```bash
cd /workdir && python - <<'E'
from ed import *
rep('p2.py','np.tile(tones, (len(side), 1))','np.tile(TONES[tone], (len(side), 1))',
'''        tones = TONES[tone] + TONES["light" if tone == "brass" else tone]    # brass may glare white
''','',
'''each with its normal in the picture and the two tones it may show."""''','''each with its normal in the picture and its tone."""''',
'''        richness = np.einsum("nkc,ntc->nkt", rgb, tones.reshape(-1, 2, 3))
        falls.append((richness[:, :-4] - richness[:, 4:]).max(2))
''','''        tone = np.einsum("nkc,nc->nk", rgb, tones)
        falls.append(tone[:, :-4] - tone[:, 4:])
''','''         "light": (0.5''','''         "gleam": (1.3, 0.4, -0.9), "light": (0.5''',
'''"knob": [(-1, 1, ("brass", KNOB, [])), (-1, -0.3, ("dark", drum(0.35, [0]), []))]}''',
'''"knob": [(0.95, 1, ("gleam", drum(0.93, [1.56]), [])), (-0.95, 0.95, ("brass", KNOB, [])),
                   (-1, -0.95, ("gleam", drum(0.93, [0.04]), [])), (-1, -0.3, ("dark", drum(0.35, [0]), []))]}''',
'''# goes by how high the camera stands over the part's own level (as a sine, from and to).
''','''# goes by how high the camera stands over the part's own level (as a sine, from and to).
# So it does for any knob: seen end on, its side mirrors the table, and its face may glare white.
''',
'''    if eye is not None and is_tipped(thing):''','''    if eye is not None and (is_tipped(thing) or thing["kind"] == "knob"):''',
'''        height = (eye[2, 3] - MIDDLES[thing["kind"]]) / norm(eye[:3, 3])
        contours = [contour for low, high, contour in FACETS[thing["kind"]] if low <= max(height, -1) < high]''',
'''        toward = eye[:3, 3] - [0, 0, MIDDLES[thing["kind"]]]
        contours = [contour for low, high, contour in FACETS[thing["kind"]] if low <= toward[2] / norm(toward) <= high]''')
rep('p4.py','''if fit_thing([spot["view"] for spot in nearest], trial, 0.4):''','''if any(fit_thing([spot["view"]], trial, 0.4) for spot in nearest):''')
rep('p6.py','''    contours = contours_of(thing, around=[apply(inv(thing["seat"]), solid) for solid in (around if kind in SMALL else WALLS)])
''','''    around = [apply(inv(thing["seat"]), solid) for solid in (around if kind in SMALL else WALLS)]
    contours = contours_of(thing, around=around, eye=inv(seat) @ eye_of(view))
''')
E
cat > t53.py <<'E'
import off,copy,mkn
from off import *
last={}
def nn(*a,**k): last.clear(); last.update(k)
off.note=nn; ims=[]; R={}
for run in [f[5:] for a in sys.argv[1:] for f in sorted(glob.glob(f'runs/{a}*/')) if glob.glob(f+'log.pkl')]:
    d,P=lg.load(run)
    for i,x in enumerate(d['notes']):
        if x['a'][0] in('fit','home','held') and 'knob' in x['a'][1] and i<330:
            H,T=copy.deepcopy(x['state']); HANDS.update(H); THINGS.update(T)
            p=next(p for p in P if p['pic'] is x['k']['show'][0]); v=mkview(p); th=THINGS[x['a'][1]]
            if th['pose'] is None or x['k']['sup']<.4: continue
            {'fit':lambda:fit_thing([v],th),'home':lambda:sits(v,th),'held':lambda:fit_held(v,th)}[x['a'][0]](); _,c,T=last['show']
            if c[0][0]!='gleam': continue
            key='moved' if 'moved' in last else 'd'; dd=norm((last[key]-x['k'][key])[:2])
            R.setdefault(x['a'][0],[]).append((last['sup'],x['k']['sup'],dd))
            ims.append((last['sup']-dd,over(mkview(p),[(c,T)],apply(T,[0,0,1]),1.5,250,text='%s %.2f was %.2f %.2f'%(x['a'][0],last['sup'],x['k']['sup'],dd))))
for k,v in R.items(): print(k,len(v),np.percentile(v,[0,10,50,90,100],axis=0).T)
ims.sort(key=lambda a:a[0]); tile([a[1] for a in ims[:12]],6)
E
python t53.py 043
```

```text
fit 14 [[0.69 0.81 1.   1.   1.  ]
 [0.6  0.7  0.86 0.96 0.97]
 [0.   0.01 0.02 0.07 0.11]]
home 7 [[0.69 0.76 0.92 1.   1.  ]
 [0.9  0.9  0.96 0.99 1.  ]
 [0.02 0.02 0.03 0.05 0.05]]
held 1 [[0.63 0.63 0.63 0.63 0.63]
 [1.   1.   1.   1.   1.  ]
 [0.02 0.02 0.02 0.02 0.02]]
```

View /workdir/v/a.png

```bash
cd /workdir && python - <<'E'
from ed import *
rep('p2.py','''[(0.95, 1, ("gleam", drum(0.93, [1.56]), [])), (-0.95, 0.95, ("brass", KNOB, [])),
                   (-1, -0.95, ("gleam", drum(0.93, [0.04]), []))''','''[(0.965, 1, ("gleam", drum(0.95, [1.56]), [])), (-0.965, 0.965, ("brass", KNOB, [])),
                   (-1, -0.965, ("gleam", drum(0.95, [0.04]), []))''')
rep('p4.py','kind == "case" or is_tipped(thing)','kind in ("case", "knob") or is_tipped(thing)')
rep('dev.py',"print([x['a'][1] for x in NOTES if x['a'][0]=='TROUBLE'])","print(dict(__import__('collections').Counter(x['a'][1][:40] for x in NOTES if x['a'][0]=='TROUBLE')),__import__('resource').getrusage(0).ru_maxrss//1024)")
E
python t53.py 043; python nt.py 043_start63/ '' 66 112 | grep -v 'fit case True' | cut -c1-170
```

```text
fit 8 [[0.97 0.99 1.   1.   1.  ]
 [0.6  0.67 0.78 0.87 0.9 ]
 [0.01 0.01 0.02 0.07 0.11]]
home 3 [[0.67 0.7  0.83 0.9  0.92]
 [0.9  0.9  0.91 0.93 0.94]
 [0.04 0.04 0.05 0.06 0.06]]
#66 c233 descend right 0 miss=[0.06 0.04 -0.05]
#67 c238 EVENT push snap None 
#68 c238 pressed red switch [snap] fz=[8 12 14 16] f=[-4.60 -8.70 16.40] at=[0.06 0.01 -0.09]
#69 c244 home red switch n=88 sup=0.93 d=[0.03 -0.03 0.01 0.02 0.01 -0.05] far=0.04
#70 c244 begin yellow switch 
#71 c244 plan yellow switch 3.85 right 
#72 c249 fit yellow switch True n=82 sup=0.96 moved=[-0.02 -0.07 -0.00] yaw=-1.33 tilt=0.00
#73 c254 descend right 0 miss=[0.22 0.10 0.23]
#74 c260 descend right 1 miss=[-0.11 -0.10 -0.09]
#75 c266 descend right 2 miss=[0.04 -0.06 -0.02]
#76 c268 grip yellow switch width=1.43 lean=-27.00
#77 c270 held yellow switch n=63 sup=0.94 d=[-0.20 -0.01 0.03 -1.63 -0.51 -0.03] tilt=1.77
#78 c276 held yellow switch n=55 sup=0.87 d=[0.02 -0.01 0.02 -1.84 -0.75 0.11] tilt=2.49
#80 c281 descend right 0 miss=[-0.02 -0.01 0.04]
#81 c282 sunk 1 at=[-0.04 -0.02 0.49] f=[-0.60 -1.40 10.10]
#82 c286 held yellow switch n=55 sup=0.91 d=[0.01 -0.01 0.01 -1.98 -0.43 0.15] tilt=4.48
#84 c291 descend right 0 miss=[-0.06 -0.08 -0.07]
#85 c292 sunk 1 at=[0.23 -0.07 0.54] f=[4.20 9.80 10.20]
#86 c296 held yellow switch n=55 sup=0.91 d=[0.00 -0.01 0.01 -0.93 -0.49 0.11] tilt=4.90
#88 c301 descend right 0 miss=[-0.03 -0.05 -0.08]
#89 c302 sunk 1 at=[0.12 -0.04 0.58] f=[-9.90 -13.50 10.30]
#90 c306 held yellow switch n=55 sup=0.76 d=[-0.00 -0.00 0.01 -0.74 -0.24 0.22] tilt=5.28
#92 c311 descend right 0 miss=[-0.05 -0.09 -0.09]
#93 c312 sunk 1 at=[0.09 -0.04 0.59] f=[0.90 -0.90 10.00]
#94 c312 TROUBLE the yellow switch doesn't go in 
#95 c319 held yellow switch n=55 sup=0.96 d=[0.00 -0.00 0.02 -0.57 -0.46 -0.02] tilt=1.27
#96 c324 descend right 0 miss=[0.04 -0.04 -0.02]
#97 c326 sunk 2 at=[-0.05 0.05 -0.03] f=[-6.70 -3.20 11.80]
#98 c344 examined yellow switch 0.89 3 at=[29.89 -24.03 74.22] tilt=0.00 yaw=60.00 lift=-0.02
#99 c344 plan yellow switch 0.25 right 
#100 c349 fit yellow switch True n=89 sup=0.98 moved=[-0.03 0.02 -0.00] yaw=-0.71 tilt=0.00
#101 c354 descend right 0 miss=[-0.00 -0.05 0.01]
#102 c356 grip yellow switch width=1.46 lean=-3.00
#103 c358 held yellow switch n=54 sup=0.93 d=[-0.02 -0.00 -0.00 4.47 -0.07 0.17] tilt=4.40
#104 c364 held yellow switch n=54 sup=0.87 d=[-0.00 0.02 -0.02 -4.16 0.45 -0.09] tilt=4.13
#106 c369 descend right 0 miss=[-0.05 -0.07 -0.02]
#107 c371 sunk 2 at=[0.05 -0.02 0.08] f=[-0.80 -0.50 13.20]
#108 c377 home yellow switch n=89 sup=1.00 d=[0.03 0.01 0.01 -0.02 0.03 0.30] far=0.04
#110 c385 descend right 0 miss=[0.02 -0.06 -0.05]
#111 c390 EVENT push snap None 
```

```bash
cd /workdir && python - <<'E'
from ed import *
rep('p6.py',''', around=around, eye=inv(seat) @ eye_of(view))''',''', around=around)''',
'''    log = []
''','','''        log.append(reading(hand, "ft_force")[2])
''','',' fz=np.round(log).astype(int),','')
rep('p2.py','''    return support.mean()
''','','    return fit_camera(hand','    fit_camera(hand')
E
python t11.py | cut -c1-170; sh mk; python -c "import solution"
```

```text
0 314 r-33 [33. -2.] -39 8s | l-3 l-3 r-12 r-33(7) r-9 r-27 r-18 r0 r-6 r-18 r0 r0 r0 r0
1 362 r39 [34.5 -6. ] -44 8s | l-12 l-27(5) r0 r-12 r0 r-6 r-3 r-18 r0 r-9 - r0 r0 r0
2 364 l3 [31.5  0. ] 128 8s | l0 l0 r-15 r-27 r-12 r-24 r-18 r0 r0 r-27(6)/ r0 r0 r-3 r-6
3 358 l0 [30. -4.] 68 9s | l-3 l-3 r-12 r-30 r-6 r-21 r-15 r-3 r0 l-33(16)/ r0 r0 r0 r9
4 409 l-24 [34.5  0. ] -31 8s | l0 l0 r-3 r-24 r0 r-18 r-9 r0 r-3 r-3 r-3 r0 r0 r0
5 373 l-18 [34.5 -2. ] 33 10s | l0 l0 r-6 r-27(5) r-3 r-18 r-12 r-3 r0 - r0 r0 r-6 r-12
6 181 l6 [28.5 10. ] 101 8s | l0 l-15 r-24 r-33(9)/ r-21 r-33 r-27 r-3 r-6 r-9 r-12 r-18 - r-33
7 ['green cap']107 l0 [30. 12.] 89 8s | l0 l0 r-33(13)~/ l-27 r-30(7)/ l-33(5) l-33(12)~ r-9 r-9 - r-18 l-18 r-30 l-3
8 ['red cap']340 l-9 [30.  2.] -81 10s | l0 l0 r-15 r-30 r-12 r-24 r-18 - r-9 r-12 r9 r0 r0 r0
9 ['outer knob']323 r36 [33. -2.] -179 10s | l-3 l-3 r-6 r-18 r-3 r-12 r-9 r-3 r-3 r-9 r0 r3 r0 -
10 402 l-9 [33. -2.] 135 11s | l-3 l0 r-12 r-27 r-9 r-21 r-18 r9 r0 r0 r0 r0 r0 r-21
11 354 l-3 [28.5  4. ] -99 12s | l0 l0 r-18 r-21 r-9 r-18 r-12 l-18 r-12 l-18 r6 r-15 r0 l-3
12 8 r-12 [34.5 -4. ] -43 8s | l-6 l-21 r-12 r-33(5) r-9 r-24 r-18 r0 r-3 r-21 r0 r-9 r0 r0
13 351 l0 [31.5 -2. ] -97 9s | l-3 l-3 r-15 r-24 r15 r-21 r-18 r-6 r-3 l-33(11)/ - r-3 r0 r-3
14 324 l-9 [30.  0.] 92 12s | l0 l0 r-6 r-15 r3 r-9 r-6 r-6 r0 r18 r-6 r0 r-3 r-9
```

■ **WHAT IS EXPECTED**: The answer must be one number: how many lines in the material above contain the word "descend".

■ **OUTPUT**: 12